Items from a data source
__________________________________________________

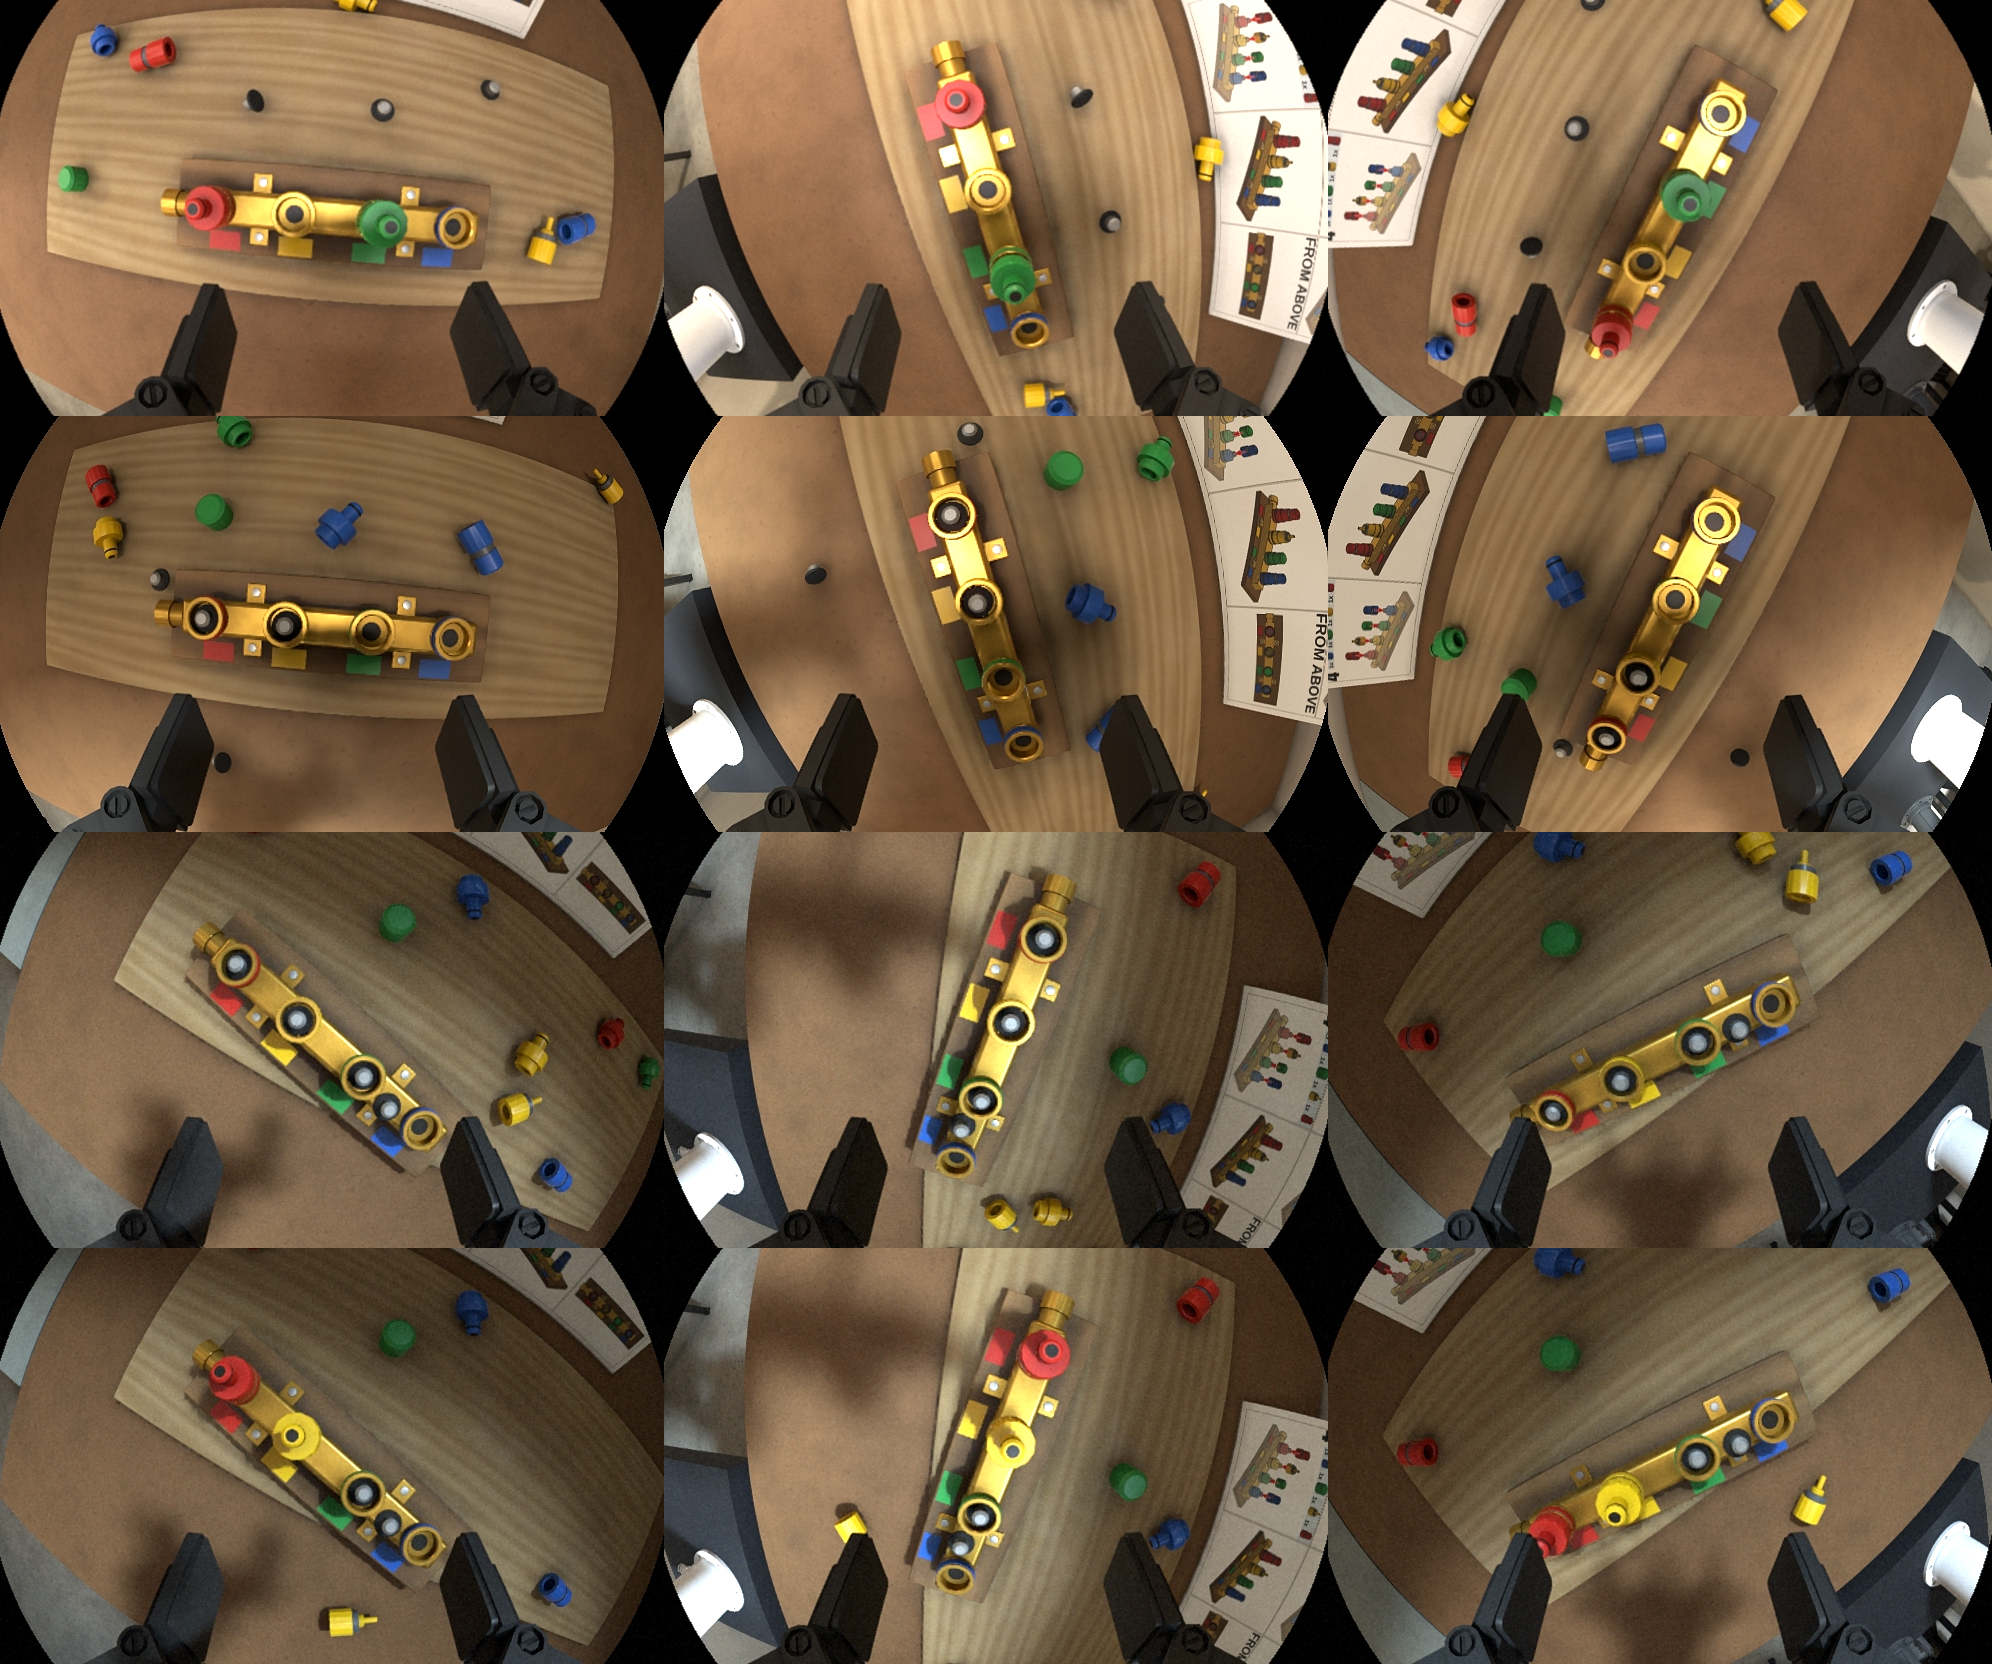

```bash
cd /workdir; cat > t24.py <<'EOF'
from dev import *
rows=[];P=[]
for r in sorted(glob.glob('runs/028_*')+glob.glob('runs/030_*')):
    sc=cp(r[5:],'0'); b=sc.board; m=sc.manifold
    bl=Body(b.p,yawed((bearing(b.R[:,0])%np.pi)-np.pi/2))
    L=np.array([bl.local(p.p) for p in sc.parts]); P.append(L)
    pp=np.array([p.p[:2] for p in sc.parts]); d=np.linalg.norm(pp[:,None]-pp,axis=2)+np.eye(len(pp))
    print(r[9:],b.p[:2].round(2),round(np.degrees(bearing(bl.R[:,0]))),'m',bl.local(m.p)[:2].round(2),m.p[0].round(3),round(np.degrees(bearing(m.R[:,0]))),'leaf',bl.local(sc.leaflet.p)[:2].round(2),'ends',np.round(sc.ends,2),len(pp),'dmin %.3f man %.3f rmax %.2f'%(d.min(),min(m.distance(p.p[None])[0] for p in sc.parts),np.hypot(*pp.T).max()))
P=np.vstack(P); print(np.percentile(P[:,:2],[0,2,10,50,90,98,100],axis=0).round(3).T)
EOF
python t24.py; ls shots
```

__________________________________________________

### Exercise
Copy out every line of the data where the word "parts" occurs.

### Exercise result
    L=np.array([bl.local(p.p) for p in sc.parts]); P.append(L)
    pp=np.array([p.p[:2] for p in sc.parts]); d=np.linalg.norm(pp[:,None]-pp,axis=2)+np.eye(len(pp))
    print(r[9:],b.p[:2].round(2),round(np.degrees(bearing(bl.R[:,0]))),'m',bl.local(m.p)[:2].round(2),m.p[0].round(3),round(np.degrees(bearing(m.R[:,0]))),'leaf',bl.local(sc.leaflet.p)[:2].round(2),'ends',np.round(sc.ends,2),len(pp),'dmin %.3f man %.3f rmax %.2f'%(d.min(),min(m.distance(p.p[None])[0] for p in sc.parts),np.hypot(*pp.T).max()))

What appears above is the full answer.